Again, the official parties all agreed that it was necessary for the banks to develop “ethical” policies, and the need for consumer pressure to ensure this.

O’Sullivan rejected their posturing. Despite the massive transfer of public funds to bail out the banks, virtually no regulation had been imposed on these financial institutions and the bankers were still able to pay themselves massive bonuses.

“You can’t trust a word these people say”, he said. The extraction of oil from Canada’s tar sands was the outcome of the fact that oil resources are finite, and there is growing competition for control over this vital resource. This drive was being led by US imperialism, whose wars in Iraq and Afghanistan were aimed at trying to dominate this key oil-rich region. Further conflict over oil and other vital resources was inevitable under the profit system.

In response to a question on aid to the “developing world”, all the candidates expressed their empathy for international assistance, with the Labour candidate claiming that aid had trebled under the government.

O’Sullivan pointed out the real role Britain was playing in such countries. “How is Britain really helping the ‘developing world’?” he asked. “By bombing Iraq, devastating the country and killing thousands of people?
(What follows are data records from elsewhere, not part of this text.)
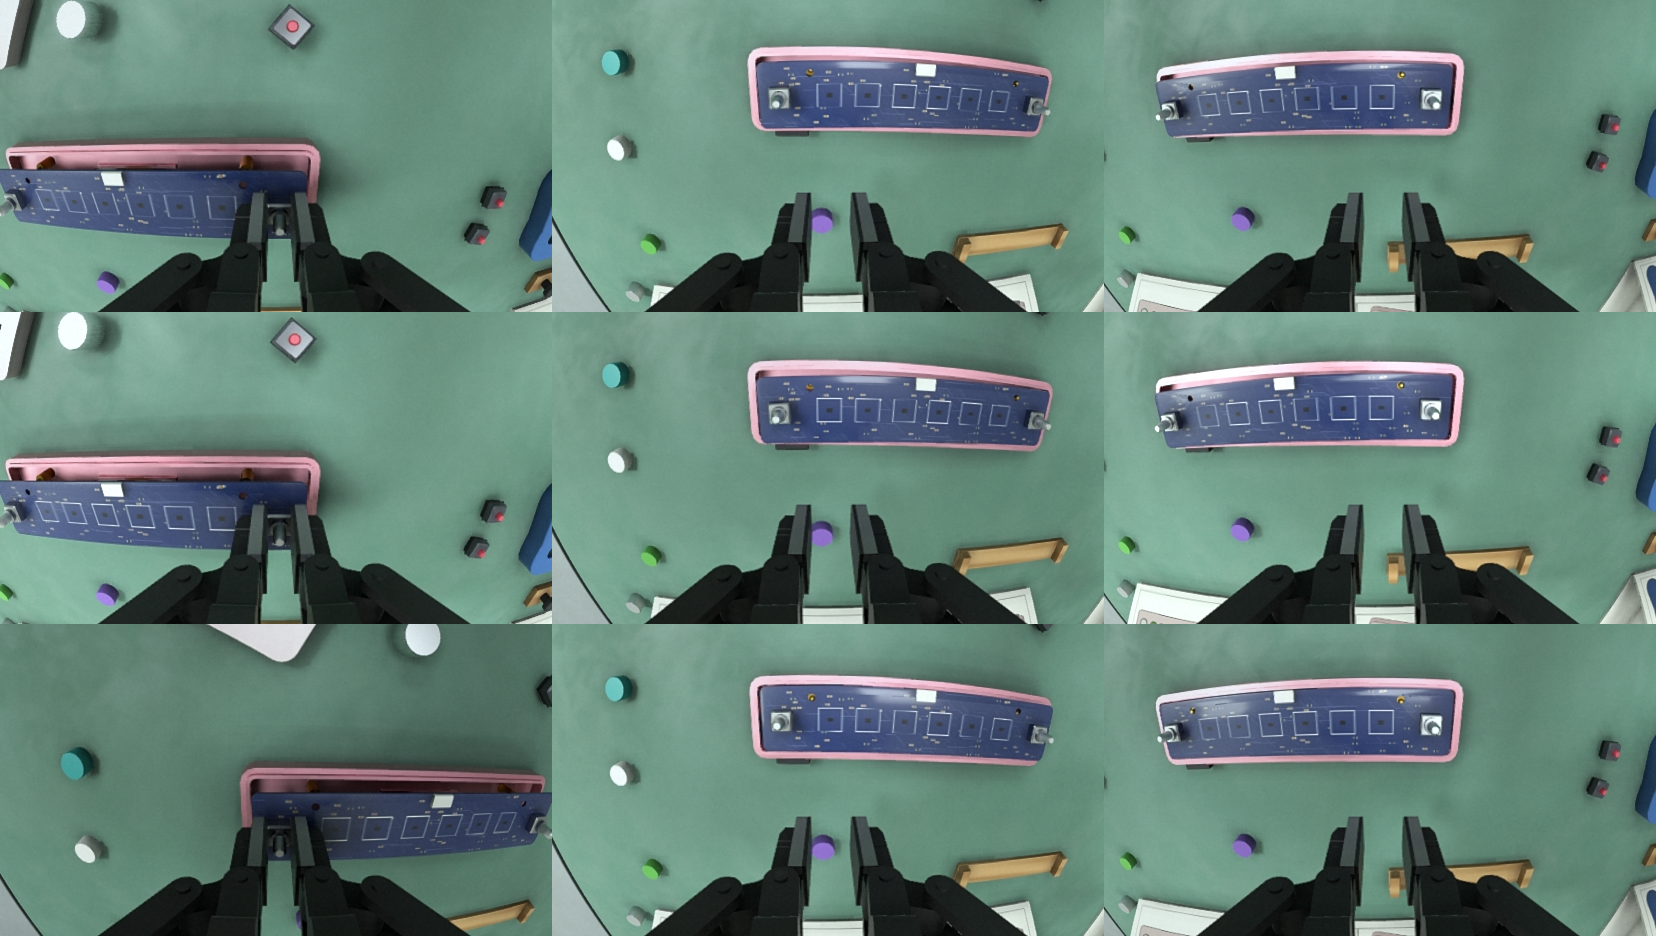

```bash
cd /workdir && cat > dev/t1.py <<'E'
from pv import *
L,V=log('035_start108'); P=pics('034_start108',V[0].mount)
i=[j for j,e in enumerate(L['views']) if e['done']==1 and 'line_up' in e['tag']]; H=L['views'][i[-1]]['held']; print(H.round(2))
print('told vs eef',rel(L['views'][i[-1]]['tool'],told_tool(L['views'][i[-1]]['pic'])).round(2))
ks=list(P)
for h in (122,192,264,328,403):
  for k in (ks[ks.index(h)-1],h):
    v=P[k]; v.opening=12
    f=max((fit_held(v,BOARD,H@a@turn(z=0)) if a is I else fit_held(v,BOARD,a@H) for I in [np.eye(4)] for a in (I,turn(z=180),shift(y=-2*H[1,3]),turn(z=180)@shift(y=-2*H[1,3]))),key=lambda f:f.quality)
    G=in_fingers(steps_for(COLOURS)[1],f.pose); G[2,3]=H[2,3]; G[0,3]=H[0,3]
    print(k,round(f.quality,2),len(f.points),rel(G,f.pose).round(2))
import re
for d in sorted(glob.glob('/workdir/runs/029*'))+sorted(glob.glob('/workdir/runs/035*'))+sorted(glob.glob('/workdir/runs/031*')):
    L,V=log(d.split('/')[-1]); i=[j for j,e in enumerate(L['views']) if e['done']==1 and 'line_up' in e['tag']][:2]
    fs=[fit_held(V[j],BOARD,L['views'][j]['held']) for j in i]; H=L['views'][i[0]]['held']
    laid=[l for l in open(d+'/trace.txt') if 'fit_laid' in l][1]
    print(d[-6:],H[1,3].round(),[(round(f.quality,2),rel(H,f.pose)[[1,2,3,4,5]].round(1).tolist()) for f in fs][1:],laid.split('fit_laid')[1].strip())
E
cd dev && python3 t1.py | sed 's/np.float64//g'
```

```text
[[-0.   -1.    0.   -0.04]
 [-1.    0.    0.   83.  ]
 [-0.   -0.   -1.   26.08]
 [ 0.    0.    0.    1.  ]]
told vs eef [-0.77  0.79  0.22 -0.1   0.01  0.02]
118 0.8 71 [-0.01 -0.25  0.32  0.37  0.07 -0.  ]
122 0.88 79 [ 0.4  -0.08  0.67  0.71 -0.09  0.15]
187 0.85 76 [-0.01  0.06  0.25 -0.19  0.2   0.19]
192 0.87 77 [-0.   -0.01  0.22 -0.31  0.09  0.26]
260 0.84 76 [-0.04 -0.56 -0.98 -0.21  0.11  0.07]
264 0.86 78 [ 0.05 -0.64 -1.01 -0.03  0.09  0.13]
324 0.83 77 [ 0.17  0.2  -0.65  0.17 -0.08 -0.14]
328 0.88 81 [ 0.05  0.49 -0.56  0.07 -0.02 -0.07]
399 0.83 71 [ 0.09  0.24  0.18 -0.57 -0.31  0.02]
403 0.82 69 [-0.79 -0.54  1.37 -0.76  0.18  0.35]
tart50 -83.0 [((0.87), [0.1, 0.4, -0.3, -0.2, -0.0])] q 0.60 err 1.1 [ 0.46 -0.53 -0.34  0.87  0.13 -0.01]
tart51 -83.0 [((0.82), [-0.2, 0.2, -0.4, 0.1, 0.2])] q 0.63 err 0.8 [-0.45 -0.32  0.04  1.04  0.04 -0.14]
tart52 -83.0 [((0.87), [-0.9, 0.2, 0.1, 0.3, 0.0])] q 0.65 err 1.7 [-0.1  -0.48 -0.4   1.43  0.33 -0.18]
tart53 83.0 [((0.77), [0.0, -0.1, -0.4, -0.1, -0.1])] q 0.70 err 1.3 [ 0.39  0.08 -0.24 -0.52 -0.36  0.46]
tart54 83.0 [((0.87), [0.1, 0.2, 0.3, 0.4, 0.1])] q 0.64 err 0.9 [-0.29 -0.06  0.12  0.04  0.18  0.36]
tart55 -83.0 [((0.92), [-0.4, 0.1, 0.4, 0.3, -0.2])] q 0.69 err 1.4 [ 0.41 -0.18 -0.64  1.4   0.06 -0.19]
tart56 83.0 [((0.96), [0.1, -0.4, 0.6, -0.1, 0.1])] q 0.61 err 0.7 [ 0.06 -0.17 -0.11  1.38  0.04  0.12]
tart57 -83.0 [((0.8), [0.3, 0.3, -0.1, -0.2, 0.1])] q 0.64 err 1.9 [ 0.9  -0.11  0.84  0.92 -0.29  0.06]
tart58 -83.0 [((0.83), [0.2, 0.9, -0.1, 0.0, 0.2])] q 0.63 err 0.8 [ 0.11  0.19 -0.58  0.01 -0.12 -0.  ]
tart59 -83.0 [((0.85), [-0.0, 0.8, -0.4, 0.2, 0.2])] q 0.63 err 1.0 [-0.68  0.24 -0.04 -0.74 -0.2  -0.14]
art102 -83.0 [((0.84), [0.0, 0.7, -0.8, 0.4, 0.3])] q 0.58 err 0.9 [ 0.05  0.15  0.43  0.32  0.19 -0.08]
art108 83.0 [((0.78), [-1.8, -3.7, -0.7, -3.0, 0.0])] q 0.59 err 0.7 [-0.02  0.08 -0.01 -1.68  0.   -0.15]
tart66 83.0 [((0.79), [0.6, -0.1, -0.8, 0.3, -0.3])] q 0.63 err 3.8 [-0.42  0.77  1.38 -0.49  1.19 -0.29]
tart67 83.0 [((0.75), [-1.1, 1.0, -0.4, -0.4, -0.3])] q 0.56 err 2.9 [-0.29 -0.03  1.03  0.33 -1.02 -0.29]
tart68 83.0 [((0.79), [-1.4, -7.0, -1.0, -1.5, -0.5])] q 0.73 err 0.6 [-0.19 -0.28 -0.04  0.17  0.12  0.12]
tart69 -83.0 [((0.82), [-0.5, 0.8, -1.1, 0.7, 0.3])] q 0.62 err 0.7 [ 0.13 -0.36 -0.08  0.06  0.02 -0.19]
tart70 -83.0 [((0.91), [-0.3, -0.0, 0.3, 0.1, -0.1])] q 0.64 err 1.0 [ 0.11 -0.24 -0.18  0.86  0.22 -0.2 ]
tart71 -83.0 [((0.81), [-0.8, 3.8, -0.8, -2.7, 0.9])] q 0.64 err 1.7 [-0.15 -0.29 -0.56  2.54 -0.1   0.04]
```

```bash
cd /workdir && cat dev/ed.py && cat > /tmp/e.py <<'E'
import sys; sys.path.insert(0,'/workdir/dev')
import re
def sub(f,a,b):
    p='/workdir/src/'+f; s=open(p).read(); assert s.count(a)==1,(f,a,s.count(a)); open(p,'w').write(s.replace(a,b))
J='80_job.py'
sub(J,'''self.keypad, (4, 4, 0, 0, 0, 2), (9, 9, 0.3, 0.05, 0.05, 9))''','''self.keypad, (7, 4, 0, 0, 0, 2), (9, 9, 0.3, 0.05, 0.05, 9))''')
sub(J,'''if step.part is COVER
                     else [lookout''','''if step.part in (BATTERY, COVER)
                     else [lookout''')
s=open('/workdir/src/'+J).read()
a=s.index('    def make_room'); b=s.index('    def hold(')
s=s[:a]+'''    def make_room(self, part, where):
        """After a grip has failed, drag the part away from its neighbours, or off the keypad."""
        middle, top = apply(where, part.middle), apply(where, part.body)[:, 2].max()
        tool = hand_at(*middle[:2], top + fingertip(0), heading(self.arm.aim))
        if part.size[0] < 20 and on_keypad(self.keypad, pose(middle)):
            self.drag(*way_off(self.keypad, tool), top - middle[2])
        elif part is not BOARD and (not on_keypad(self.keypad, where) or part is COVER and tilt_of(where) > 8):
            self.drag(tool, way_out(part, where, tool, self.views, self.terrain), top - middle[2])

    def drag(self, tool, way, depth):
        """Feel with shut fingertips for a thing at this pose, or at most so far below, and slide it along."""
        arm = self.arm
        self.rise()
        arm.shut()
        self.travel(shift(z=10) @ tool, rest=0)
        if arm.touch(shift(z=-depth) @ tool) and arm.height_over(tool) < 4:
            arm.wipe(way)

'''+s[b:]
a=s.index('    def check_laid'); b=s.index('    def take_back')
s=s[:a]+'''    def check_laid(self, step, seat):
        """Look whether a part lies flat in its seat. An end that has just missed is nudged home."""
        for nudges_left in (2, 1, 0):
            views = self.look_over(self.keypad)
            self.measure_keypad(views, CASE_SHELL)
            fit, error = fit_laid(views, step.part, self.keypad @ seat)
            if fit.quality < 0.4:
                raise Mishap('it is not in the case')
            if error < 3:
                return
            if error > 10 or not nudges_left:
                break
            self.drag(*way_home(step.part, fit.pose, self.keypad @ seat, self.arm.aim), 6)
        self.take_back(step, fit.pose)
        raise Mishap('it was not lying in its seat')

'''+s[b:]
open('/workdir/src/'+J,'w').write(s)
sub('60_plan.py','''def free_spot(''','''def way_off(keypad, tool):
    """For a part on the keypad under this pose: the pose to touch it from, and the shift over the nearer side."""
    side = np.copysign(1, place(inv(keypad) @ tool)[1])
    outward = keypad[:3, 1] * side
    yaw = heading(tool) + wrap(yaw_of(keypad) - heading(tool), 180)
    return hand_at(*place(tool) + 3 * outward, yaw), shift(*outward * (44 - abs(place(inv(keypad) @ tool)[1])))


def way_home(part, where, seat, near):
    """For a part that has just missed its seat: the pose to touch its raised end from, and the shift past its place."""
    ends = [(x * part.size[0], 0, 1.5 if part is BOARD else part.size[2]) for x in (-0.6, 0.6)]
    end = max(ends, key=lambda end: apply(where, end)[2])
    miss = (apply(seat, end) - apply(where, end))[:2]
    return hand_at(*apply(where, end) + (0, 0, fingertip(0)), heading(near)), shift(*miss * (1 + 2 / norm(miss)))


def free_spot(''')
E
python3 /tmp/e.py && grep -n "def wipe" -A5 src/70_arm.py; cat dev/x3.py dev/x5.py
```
Or by bombing Afghanistan?”

The real agenda of the major powers was to strengthen their control over these countries’ economies and resources, he said. That is why the various aid packages and loans were invariably tied to IMF-dictated structural reforms and/or massive interest repayments.

In response to a question as to whether candidates supported the development of wind turbines, O’Sullivan said the SEP was in favour of developing alternative energy sources and the necessary resources had to be set aside to enable this.

But, he noted, only last year one of the few wind turbine producers in Britain, Vestas Wind Systems, had closed its plant on the Isle of Wight throwing some 600 workers out of a job. Some of the workers had occupied the plant to stop its closure and demanded that it be nationalised. But their occupation was denounced by Labour, and the police were used to barricade the workers in the plant and starve them into submission. Because the plant was considered not profitable enough, production had ceased.

In one of the final questions, the candidates were asked whether they had had their individual carbon footprint measured, and if so, what it was.

The official parties were again at great pains to stress how eco-friendly they were, reeling off a list of how often they cycled and various insulation measures they had taken in their home. O’Sullivan replied forcefully, “I am completely opposed to the idea that if individuals turn off a light bulb at night, that somehow helps solve the problem of climate change”.

In the first place, individual “choices” as to the use or otherwise of certain resources was simply not an option for the vast majority of the world’s population. Just as importantly, the biggest polluters and contributors to environmental damage were the major corporations, he insisted. No meaningful steps in reducing emissions could be taken without taking on big business; that could not be achieved within the framework of capitalism, but only through the reorganisation of economic life along socialist lines.

O’Sullivan’s intervention found a response from amongst young members of the audience. Several approached him for further discussion, agreeing that resolving the problems of environmental degradation and climate change required a struggle against the capitalist profit system.